Department of Anesthesiology, Leiden University Medical Center, Leiden, The Netherlands;
J Pain Res. 2010 Sep 21;3:183-90. doi: 10.2147/JPR.S13616.
Chronopharmacology studies the effect of the timing of drug administration on drug effect. Here, we measured the influence of 4 timing moments on fentanyl-induced antinociception in healthy volunteers. Eight subjects received 2.1 μg/kg intravenous fentanyl at 2 pm and 2 am, with at least 2 weeks between occasions, and 8 others at 8 am and 8 pm. Heat pain measurements using a thermode placed on the skin were taken at regular intervals for 3 hours, and verbal analog scores (VAS) were then obtained.

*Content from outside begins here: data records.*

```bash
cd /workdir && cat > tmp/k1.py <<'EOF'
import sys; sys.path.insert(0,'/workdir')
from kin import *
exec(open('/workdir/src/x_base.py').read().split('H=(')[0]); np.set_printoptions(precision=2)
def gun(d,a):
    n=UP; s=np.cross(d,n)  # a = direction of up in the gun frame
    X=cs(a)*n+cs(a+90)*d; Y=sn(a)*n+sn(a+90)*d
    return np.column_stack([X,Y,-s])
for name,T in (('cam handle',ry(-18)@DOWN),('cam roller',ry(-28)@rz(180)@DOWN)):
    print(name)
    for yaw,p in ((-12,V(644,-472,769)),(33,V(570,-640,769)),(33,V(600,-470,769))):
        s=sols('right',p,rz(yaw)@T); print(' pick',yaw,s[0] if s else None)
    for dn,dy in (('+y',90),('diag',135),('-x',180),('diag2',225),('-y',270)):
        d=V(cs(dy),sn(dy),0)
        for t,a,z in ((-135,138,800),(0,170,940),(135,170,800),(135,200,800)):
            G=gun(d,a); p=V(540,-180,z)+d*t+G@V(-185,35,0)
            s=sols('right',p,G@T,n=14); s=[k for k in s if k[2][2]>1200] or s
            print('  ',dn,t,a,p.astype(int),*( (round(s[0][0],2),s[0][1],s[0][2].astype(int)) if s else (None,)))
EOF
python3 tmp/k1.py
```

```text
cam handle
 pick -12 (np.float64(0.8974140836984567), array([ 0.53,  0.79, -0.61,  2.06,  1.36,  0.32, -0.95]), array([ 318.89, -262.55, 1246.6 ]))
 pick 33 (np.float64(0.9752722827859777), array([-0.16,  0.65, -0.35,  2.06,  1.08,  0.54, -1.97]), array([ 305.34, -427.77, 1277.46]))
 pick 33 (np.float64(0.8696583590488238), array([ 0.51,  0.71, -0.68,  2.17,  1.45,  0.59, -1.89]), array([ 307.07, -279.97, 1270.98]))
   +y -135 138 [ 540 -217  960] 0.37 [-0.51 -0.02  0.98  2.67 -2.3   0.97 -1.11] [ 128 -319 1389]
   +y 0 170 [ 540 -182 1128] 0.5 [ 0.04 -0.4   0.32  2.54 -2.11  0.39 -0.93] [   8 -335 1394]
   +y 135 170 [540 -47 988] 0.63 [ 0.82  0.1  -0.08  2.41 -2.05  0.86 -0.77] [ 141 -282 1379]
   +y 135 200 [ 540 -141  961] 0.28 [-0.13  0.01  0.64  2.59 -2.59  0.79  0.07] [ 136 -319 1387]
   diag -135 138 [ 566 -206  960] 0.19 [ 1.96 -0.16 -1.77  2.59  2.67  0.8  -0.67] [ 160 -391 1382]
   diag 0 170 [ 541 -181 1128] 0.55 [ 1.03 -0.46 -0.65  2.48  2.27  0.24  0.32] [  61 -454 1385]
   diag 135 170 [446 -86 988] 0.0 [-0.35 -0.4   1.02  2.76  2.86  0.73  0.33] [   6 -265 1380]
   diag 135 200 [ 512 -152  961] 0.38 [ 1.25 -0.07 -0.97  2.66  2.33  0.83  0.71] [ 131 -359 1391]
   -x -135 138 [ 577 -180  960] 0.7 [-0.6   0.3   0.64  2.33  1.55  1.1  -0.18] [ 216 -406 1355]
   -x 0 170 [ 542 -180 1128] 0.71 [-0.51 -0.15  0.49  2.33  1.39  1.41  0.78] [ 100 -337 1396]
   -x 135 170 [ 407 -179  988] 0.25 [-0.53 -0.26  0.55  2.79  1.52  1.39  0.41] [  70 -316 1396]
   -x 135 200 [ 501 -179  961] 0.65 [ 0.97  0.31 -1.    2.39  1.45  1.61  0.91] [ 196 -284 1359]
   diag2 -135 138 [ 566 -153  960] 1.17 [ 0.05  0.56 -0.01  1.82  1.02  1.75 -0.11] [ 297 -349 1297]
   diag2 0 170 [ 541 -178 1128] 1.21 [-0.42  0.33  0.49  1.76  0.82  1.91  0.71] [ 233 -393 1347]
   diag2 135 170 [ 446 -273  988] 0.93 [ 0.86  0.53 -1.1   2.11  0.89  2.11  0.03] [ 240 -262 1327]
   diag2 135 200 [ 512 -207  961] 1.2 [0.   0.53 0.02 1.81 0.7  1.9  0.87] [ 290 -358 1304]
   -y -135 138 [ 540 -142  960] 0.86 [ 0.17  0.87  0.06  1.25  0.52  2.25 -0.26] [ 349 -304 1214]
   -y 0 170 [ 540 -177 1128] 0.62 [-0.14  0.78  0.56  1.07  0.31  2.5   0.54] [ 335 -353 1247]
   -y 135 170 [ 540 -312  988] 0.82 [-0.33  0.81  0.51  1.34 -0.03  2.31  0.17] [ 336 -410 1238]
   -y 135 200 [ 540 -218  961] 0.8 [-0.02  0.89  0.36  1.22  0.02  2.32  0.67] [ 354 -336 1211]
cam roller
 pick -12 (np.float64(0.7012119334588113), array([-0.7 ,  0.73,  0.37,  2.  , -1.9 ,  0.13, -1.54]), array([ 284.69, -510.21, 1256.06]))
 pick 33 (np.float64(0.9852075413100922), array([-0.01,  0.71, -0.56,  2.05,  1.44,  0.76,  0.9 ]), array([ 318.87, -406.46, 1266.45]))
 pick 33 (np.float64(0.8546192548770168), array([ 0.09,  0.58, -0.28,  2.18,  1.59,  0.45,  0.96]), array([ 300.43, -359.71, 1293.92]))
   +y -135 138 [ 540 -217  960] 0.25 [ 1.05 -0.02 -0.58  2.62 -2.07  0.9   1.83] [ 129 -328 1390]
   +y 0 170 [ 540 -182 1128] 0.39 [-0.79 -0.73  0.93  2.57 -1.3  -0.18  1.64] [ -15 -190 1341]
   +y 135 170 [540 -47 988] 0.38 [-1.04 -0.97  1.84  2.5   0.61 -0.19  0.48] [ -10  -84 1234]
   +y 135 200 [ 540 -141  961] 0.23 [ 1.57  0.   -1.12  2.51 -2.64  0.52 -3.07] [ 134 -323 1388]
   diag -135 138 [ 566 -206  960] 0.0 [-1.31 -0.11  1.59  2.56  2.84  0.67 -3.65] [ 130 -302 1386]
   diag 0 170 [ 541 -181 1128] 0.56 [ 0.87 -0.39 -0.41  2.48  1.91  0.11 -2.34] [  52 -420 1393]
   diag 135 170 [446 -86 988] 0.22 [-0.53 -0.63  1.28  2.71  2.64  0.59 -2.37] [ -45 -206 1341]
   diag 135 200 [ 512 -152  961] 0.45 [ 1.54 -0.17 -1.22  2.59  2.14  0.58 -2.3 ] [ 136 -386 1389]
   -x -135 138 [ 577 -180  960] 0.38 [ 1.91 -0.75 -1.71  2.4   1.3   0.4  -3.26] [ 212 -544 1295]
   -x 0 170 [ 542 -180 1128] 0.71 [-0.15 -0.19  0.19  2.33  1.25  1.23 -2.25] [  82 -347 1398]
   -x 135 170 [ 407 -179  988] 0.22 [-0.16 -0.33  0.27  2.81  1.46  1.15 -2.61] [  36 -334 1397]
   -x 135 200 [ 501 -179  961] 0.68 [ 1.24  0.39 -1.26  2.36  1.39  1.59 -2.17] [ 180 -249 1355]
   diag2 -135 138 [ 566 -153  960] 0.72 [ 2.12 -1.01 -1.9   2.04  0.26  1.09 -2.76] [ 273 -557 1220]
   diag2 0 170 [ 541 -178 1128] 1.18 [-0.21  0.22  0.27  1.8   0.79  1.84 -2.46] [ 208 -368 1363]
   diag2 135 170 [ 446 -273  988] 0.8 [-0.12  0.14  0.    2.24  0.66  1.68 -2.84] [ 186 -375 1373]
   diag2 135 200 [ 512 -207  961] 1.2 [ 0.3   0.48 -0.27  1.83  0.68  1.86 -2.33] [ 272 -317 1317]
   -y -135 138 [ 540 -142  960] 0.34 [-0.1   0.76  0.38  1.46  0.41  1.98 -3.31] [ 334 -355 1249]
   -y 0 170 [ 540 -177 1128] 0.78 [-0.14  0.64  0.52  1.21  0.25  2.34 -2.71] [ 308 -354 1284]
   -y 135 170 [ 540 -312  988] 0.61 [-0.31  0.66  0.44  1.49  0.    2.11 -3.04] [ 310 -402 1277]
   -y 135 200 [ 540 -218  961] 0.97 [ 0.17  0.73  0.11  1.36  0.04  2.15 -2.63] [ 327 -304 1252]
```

The data were modeled with a sinusoid function using the statistical package NONMEM. The study was registered at trialregister.nl under number NTR1254. A significant circadian sinusoidal rhythm in the antinociceptive effect of fentanyl was observed. Variations were observed for peak analgesic effect, duration of effect, and the occurrence of hyperalgesia. A peak in pain relief occurred late in the afternoon (5:30 pm) and a trough in the early morning hours (5:30 am). The difference between the peak and trough in pain relief corresponds to a difference in VAS of 1.3-2 cm. Only when given at 2 am, did fentanyl cause a small but significant period of hyperalgesia following analgesia. No significant changes were observed for baseline pain, sedation, or the increase in end-tidal CO(2). The variations in fentanyl's antinociceptive behavior are well explained by a chronopharmacodynamic effect originating at the circadian clock in the hypothalamus. This may be a direct effect through shared pathways of the circadian and opioid systems or an indirect effect via diurnal variations in hormones or endogenous opioid peptides that rhythmically change the pain response and/or analgesic response to fentanyl.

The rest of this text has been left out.